Integrated mountain rescue centers remain limited to paper

Published On: July 16, 2018 07:30 AM NPT By: Arpana Ale Magar

KATHMANDU, July 16:The government’s plan to set up integrated rescue centers in Everest and Annapurna regions remains limited only to paper. 

 In the budget speech for Fiscal Year 2016/17, the government had announced plan to establish integrated rescue center in both the regions where trekkers need immediate rescue and medical service in case of health-related problems. But the work to set up such centers has not been started yet. No budget was allocated for the purpose, according to officials of Department of Tourism (DoT).

“Certainly the budget for FY2016/17 had mentioned about integrated rescue center in the Everest and Annapurna regions. But we have not received any budget on this title on that fiscal year,” said Meera Acharya, information officer of DoT. 

According to Acharya, although budget for GPS and mobile information system were allocated on that fiscal year, work for mobile information system has also not been started yet. 

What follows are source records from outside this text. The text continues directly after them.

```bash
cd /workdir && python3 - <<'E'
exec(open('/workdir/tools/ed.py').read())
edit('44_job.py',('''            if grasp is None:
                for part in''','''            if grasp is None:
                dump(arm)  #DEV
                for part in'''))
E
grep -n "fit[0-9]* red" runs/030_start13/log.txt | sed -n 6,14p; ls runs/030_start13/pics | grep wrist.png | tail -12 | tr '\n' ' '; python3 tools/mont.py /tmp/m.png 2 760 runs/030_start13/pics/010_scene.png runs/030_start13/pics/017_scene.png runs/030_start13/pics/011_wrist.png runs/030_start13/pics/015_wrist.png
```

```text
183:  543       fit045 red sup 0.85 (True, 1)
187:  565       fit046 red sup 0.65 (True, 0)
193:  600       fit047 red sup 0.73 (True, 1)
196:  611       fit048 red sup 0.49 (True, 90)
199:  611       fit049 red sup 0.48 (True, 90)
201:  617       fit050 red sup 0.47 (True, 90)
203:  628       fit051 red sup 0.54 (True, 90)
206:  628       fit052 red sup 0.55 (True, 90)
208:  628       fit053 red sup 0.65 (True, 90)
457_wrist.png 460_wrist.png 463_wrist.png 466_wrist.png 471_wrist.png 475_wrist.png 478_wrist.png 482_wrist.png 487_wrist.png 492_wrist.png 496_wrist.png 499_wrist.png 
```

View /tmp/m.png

Meanwhile, as the government plan remains only in paper, there have been reports that private hospitals and service providers have colluded for fake rescue of high altitude trekkers to steal money from insurance companies.

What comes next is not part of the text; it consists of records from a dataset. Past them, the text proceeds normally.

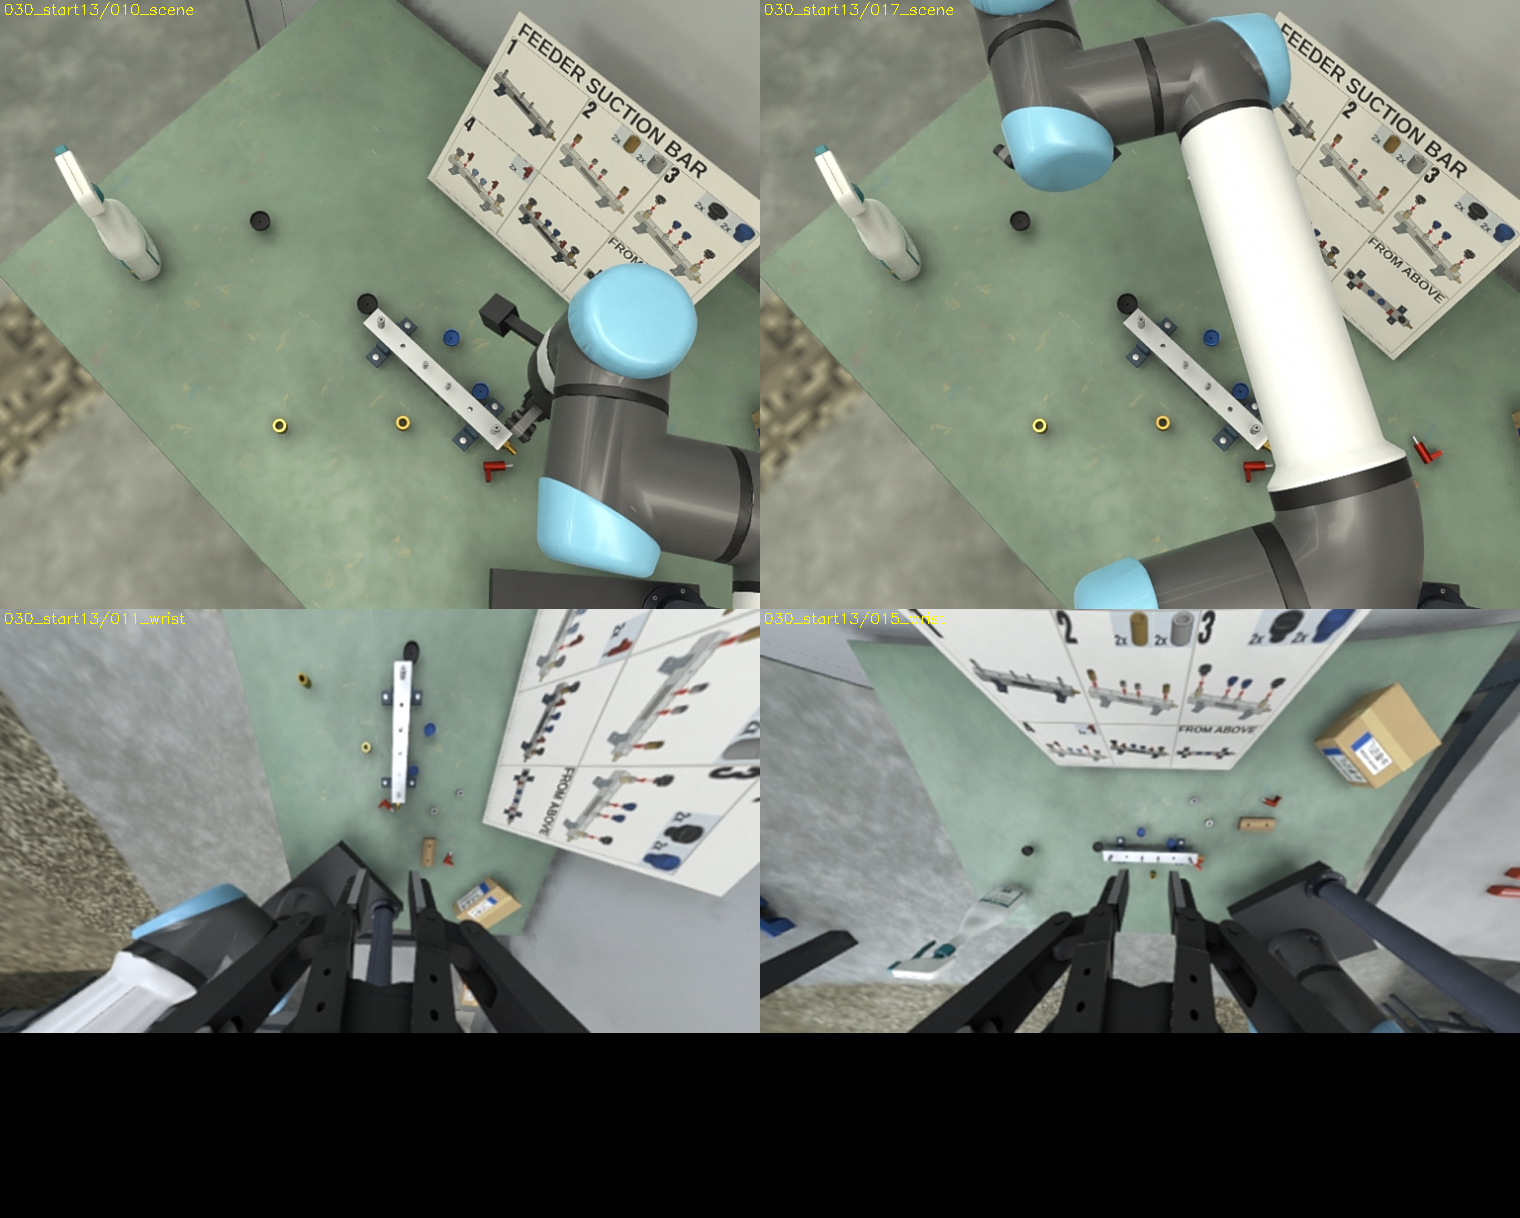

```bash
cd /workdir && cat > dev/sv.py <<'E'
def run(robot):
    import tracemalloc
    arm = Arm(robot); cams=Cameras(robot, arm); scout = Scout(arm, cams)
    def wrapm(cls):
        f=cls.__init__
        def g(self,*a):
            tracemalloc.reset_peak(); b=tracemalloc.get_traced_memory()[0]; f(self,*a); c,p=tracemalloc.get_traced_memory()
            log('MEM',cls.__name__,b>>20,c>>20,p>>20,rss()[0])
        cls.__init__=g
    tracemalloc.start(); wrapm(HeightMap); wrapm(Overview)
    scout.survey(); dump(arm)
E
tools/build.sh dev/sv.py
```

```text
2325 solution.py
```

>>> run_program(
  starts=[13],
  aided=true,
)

Failing to get any budget from the Finance Ministry, the DoT partnered with a private company to set up health posts for immediate response to the trekkers in both regions as well as Gosaikunda area. The department has provided Rs 3 million to Himalayan Rescue Association (HRA) for the purpose. Through the initiative, the department is able to provide only minor treatment on site. Rescued trekkers have no other choice than flying to Kathmandu in case of major health problems. 

 “We are now working with HRA for setting up health posts to provide immediate health services,” Danduraj Ghimire, director general of DoT said. “Our major concern is trekker’s health and we are working on it.”
After the government announced to establish integrated rescue centers, the DoT had consulted with HRA for the establishment and operation of such rescue centers. 

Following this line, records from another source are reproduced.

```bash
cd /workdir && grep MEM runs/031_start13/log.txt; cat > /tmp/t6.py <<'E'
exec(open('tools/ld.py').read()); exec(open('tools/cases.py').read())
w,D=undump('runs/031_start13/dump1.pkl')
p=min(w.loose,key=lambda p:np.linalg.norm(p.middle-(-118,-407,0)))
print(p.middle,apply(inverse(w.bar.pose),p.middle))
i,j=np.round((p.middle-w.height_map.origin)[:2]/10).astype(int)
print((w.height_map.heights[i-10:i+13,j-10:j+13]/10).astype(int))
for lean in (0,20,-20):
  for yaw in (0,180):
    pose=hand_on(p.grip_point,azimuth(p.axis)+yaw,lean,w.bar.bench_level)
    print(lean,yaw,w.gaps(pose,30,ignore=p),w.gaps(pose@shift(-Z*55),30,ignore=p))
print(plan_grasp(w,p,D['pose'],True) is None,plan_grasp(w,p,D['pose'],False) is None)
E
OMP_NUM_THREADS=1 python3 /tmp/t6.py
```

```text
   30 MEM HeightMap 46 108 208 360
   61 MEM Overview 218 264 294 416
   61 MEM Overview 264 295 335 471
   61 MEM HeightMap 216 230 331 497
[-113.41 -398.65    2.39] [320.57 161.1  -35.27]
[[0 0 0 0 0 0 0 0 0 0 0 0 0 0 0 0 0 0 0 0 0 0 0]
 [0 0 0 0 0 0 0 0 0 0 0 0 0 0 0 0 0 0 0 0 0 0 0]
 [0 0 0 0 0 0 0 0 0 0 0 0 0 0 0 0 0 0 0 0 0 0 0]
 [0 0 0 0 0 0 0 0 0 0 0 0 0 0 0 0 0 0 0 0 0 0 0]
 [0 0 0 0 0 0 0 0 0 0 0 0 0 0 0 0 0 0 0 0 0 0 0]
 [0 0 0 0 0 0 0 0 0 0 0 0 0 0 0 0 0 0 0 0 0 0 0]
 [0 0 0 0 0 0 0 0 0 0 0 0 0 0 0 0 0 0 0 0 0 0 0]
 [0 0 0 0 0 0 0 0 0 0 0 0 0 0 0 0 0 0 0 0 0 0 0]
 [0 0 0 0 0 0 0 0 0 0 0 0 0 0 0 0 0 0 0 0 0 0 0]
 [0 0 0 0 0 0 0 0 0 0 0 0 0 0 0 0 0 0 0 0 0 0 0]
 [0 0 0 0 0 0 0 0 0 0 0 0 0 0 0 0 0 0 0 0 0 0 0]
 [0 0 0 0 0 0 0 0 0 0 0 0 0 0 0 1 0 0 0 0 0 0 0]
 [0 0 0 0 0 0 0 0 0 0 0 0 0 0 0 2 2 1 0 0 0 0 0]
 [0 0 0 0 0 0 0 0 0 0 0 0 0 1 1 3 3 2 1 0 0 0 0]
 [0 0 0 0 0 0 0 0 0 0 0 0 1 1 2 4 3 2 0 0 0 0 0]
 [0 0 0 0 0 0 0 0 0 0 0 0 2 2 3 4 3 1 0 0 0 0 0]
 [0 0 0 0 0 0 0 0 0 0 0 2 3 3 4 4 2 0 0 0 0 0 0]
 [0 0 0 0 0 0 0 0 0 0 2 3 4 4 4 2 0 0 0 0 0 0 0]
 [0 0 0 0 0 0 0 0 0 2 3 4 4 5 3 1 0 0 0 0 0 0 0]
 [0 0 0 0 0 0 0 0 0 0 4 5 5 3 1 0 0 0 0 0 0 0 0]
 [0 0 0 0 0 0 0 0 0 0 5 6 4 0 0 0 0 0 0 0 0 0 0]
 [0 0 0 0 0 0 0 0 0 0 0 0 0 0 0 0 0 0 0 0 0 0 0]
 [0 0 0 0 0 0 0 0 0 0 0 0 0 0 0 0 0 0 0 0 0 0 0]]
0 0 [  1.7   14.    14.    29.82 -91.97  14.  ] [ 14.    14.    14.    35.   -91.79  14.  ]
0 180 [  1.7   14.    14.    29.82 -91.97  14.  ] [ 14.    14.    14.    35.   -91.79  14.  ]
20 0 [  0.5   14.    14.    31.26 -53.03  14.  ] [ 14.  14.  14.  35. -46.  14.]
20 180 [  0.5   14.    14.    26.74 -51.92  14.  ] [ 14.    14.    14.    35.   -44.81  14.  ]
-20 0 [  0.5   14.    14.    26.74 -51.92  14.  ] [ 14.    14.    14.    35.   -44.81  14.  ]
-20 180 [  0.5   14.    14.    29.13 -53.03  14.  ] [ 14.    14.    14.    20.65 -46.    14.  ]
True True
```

So after the government did not get any institution or local support to look after the rescue center they dropped the project, said. 

“The DoT had approached us for cooperation on the rescue center, but even our buildings were affected by the 2015 earthquake. We were in rush then to renovate those health posts,” said Shreeram Khatri, account officer of HRA. “At that time, we were not in a condition to support the government.” 

The government then decided to support HRA on providing immediate health service as well as upgrading the HRA’s existing services, according to Khatri. 

Currently, the DoT is providing financial support to the health posts established at Manang, Pheriche, Everest Base Camp, and Gosaikunda. The health posts in Manang and Pheriche operate only for six months, while the health post at Everest Base Camp provides service in April and May. The HRA has been providing weeklong health service at Gosaikunda every year on the occasion of the Nepali festival of Janai Purnima.